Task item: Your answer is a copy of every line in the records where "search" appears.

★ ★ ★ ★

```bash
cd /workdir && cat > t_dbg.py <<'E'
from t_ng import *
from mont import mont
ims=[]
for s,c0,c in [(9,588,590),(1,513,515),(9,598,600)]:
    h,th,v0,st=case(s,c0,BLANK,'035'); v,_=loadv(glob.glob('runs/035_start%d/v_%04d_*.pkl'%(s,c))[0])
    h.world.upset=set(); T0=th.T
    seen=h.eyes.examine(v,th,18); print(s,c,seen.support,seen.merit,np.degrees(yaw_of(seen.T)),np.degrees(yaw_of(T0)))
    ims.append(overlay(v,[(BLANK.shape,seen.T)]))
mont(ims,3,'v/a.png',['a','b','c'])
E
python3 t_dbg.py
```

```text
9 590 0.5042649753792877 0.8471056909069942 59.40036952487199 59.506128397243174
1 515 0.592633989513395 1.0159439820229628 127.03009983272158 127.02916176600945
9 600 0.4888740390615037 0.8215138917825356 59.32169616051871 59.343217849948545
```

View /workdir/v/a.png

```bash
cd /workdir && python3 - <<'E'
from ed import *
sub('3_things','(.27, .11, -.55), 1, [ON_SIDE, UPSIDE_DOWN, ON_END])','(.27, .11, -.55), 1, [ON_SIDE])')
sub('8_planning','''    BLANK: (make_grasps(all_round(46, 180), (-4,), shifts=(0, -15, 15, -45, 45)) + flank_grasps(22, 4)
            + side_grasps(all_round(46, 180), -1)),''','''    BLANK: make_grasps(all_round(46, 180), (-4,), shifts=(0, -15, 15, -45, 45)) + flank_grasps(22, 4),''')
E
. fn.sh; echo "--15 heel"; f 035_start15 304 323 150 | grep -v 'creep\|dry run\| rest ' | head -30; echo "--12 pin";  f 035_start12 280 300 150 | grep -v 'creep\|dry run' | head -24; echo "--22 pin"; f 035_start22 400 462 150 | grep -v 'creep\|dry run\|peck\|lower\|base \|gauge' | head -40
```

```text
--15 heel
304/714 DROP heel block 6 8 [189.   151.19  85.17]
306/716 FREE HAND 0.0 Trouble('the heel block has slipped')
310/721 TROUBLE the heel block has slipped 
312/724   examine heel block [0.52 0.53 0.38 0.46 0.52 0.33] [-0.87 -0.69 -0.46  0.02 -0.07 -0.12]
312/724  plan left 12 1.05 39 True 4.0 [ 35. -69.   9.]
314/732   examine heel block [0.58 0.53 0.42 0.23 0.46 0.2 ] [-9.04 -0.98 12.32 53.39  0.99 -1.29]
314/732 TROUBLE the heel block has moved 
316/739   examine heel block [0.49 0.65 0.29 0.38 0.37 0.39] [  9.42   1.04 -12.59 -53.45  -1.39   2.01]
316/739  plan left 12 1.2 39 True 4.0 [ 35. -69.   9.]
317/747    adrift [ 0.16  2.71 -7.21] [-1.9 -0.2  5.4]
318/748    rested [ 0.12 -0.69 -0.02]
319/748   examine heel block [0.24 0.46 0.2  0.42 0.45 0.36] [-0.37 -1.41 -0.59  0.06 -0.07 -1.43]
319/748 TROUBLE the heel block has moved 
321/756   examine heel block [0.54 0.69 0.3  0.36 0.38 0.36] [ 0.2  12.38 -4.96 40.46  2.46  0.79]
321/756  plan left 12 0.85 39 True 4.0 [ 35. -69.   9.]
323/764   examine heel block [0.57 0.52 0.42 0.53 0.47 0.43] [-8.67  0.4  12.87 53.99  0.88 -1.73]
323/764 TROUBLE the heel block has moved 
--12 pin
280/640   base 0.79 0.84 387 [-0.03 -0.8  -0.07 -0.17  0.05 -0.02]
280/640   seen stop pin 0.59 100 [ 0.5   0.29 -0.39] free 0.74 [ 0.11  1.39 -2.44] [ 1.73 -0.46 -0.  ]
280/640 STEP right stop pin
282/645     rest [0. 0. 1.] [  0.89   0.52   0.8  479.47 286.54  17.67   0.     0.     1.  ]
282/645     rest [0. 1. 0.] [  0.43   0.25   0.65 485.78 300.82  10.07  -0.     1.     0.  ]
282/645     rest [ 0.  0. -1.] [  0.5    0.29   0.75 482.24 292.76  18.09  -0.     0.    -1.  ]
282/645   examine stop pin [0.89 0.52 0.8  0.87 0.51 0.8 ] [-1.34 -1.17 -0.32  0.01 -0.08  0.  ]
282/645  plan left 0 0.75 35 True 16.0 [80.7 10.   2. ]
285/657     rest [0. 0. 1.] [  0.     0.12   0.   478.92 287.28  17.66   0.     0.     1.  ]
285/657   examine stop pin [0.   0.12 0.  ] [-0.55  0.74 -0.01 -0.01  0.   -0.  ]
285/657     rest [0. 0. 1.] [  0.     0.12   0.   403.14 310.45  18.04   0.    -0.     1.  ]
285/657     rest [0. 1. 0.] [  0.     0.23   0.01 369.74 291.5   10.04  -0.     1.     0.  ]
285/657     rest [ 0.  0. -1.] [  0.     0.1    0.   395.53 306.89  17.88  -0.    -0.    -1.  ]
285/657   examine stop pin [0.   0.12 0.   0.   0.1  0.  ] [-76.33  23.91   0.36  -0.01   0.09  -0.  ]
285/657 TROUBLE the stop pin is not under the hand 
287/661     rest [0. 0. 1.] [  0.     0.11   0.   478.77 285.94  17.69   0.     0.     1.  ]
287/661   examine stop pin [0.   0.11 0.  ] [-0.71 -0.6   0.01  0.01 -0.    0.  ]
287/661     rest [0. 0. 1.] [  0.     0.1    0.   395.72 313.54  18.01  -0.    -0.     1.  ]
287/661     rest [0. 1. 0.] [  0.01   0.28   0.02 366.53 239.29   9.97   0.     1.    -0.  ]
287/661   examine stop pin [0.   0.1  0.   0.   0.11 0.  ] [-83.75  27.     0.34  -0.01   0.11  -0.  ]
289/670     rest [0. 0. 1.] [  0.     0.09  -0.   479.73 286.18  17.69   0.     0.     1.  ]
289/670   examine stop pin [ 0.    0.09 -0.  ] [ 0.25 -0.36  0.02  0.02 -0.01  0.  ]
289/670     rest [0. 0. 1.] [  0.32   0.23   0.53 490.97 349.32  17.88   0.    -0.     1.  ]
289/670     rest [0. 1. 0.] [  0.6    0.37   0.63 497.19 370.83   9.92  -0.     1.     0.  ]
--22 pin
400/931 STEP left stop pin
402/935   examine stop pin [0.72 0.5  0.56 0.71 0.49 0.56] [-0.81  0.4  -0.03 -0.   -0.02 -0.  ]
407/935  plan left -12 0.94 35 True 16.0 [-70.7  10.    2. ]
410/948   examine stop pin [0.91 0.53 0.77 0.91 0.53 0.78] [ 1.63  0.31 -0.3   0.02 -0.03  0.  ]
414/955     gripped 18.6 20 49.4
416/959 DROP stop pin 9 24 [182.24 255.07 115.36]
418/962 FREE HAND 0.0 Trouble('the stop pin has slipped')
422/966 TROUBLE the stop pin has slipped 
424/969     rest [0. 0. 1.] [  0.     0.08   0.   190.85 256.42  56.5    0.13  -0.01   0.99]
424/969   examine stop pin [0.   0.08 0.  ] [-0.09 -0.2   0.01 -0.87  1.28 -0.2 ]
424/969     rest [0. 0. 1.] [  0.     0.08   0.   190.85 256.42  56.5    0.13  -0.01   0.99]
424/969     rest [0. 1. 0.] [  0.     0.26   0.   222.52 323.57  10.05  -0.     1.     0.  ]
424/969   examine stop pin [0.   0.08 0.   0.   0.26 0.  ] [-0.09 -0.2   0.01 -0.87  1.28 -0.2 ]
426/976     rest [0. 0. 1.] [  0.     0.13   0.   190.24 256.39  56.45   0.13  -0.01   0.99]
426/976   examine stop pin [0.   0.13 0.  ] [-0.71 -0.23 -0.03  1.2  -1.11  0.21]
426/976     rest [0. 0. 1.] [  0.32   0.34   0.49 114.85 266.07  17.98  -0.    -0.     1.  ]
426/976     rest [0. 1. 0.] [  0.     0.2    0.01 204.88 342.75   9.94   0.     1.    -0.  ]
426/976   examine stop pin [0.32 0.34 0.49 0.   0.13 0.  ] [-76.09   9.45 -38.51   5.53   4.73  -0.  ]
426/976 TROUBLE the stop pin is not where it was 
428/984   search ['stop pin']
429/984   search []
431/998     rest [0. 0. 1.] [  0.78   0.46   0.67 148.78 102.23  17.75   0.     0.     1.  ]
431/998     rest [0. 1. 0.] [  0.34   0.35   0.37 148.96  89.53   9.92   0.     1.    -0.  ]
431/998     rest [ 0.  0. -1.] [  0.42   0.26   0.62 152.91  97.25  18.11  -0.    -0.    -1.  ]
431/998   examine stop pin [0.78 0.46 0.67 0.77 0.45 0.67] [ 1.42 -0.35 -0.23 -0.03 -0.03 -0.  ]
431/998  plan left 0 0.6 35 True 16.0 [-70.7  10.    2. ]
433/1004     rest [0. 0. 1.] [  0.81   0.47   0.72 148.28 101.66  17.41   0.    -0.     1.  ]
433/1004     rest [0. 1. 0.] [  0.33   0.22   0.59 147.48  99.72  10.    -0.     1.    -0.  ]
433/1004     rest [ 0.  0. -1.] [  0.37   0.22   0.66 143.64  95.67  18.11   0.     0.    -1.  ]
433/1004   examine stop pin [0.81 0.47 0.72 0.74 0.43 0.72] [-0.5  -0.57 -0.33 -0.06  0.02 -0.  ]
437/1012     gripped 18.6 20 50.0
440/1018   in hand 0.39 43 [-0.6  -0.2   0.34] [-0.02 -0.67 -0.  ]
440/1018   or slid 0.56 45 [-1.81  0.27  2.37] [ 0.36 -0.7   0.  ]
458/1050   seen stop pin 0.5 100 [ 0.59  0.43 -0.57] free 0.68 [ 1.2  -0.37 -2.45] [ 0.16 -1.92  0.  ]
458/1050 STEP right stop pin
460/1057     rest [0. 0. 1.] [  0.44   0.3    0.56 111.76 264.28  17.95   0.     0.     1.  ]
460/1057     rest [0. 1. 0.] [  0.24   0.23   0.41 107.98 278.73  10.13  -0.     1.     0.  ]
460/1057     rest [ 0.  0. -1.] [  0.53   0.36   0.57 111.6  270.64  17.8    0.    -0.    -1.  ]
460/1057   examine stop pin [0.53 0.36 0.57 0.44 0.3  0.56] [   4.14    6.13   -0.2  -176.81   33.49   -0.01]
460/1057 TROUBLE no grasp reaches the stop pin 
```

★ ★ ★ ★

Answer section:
428/984   search ['stop pin']
429/984   search []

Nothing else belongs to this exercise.